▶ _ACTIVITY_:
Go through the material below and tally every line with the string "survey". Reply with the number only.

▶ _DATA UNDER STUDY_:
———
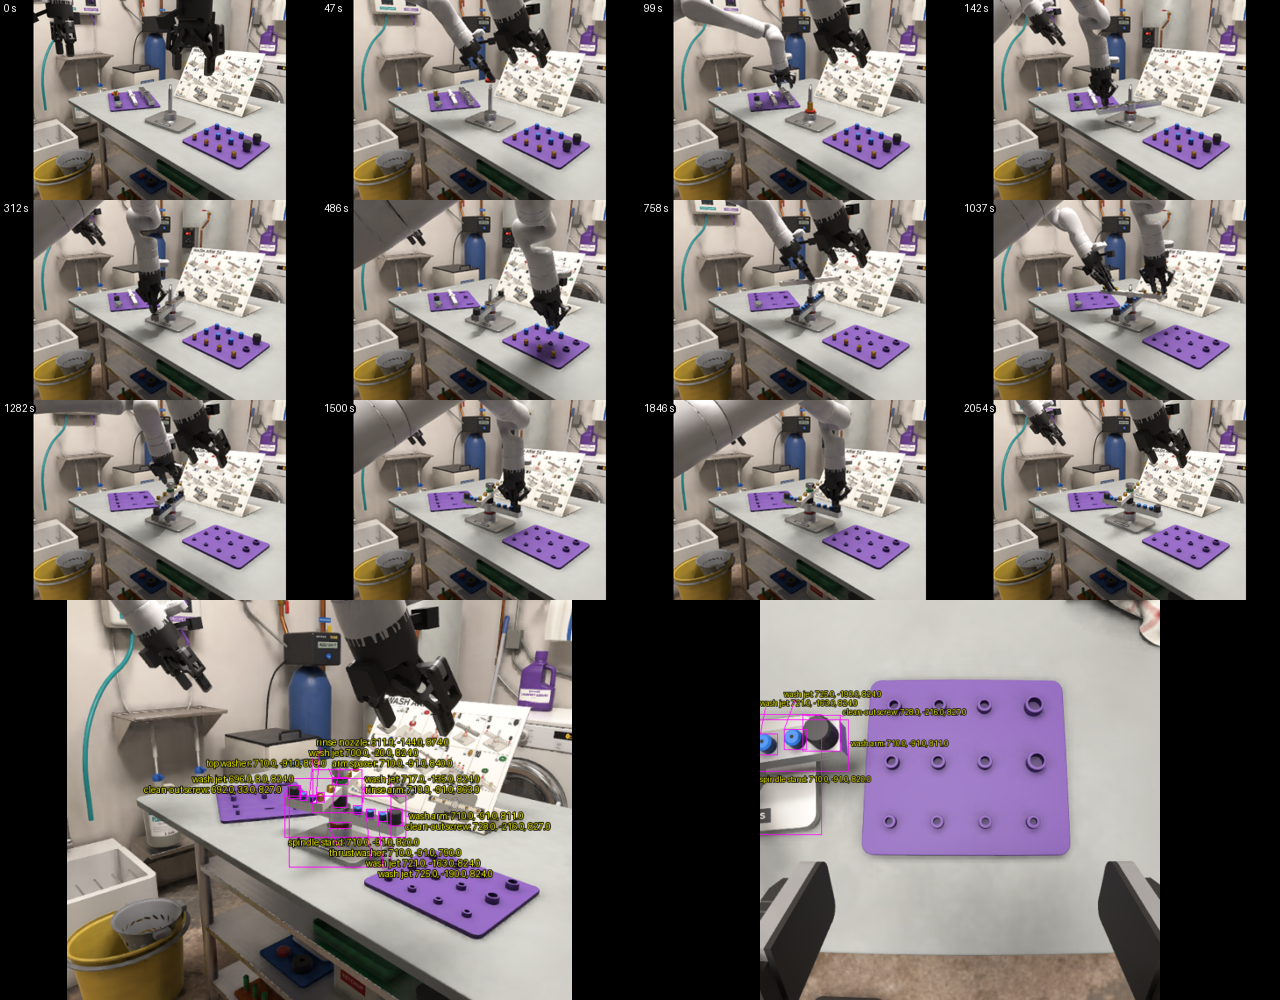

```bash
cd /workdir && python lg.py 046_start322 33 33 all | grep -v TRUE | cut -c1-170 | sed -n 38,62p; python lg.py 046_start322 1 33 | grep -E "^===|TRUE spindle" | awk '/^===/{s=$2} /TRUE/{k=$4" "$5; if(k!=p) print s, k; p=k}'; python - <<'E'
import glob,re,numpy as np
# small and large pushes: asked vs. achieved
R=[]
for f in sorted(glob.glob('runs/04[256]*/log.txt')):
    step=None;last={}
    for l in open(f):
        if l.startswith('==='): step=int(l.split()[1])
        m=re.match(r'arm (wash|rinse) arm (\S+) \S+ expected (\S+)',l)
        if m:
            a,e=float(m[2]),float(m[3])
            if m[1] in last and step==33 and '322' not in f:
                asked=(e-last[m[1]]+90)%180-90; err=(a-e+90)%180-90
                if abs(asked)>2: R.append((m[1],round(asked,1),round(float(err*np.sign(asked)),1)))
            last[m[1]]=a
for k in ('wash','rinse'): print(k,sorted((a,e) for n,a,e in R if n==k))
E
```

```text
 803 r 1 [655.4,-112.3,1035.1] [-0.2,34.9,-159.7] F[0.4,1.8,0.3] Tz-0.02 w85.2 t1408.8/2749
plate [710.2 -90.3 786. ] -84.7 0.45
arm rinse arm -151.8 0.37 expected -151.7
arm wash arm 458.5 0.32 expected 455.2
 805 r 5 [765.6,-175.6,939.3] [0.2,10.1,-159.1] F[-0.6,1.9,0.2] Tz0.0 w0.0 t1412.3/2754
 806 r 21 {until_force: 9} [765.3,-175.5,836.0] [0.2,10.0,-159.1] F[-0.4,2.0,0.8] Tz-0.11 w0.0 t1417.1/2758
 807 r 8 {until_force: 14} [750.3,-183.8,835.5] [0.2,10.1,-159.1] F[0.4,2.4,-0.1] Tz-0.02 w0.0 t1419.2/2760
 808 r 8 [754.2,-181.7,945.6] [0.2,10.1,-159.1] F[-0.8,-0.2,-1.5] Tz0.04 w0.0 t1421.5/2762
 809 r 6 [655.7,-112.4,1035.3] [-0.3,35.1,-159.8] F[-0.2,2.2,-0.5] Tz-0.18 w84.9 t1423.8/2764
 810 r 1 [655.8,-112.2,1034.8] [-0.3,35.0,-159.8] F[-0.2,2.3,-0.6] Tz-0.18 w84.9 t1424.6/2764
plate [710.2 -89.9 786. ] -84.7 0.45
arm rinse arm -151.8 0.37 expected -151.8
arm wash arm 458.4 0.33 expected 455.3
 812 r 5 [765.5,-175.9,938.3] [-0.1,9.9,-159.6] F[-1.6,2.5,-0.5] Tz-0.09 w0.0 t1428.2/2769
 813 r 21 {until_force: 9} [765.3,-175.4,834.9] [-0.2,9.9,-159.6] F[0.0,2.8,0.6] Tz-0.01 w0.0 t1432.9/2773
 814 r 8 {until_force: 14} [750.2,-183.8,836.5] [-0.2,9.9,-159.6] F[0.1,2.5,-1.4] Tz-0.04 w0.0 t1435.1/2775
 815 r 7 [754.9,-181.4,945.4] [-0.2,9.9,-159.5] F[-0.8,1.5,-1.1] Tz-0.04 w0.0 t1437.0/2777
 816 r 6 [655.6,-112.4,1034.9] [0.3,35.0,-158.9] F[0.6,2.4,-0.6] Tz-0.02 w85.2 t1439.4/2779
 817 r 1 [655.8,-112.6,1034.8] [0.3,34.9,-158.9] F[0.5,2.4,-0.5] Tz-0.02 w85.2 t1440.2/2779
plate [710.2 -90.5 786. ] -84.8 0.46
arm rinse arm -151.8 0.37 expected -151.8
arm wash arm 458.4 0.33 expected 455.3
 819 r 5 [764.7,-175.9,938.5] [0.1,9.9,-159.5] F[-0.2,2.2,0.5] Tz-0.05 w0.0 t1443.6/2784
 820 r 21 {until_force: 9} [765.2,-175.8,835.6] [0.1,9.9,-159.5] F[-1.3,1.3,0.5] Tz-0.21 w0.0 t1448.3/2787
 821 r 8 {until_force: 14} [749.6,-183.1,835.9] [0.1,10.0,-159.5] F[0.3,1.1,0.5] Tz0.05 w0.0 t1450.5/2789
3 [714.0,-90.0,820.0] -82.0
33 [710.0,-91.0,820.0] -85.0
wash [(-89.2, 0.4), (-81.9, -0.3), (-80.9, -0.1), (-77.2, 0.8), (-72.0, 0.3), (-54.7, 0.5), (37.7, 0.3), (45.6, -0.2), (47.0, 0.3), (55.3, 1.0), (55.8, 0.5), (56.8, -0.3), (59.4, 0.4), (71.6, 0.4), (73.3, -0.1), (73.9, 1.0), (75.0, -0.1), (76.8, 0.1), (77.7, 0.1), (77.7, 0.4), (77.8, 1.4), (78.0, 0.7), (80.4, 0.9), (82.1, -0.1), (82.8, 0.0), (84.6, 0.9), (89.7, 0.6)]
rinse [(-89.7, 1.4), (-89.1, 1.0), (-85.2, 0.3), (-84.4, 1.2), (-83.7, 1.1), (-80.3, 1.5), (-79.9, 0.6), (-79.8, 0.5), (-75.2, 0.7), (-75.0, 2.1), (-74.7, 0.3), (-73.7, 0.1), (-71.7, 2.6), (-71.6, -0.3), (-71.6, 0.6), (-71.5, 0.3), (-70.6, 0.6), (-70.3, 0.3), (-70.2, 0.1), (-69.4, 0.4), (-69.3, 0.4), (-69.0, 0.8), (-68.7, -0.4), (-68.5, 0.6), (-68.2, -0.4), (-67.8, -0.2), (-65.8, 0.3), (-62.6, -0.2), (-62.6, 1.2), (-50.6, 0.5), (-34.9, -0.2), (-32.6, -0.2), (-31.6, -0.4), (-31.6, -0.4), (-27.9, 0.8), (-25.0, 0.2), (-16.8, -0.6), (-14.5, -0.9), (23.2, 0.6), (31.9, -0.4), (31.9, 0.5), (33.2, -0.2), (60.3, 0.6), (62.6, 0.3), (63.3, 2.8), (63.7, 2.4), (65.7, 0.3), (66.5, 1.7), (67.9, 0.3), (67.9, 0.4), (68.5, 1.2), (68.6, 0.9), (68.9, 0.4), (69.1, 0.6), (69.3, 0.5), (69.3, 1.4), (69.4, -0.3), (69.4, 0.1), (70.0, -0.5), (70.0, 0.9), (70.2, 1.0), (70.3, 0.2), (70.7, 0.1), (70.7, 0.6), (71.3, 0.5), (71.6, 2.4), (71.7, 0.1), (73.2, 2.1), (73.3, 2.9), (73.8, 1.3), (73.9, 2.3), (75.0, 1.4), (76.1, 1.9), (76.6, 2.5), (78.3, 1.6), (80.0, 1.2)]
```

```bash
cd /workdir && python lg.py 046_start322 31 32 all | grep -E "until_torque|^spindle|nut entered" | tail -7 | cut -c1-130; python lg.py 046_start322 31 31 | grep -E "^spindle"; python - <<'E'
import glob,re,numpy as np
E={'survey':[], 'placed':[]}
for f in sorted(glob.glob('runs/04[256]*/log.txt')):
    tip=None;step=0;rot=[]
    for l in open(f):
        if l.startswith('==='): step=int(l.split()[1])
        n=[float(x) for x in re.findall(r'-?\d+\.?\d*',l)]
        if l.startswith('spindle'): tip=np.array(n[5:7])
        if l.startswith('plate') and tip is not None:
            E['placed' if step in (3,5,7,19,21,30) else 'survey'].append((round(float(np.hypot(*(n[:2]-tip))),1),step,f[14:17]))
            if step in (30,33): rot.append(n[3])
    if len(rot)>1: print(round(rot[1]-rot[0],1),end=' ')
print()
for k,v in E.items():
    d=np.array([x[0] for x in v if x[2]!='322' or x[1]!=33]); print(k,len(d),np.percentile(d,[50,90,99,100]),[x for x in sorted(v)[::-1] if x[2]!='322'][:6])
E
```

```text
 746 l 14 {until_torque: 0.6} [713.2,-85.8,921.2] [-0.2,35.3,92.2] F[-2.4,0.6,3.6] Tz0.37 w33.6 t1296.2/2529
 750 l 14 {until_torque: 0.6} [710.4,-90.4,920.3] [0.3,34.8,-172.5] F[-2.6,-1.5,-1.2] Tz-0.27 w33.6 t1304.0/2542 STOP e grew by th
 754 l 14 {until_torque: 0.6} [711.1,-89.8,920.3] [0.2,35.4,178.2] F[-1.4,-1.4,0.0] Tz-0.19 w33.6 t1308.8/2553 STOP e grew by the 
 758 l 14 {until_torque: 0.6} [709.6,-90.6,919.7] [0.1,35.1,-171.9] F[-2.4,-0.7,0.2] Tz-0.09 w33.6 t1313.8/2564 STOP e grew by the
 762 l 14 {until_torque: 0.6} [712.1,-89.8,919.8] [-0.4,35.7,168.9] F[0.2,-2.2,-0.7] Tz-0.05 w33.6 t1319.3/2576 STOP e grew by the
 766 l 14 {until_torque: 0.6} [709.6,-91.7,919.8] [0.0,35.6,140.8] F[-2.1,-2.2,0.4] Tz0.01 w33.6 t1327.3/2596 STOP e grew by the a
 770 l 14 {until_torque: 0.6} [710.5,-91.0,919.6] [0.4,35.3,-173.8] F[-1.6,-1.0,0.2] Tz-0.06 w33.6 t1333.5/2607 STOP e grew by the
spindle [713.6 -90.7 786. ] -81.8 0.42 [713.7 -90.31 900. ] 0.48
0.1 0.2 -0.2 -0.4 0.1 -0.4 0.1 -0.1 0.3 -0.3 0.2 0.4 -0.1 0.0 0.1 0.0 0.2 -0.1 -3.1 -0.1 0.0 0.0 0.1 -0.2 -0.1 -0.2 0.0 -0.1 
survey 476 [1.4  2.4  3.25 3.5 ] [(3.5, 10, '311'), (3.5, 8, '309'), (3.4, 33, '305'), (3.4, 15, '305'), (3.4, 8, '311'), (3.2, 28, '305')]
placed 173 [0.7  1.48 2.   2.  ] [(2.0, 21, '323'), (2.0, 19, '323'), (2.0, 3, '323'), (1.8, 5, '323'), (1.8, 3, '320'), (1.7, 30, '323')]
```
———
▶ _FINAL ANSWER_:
3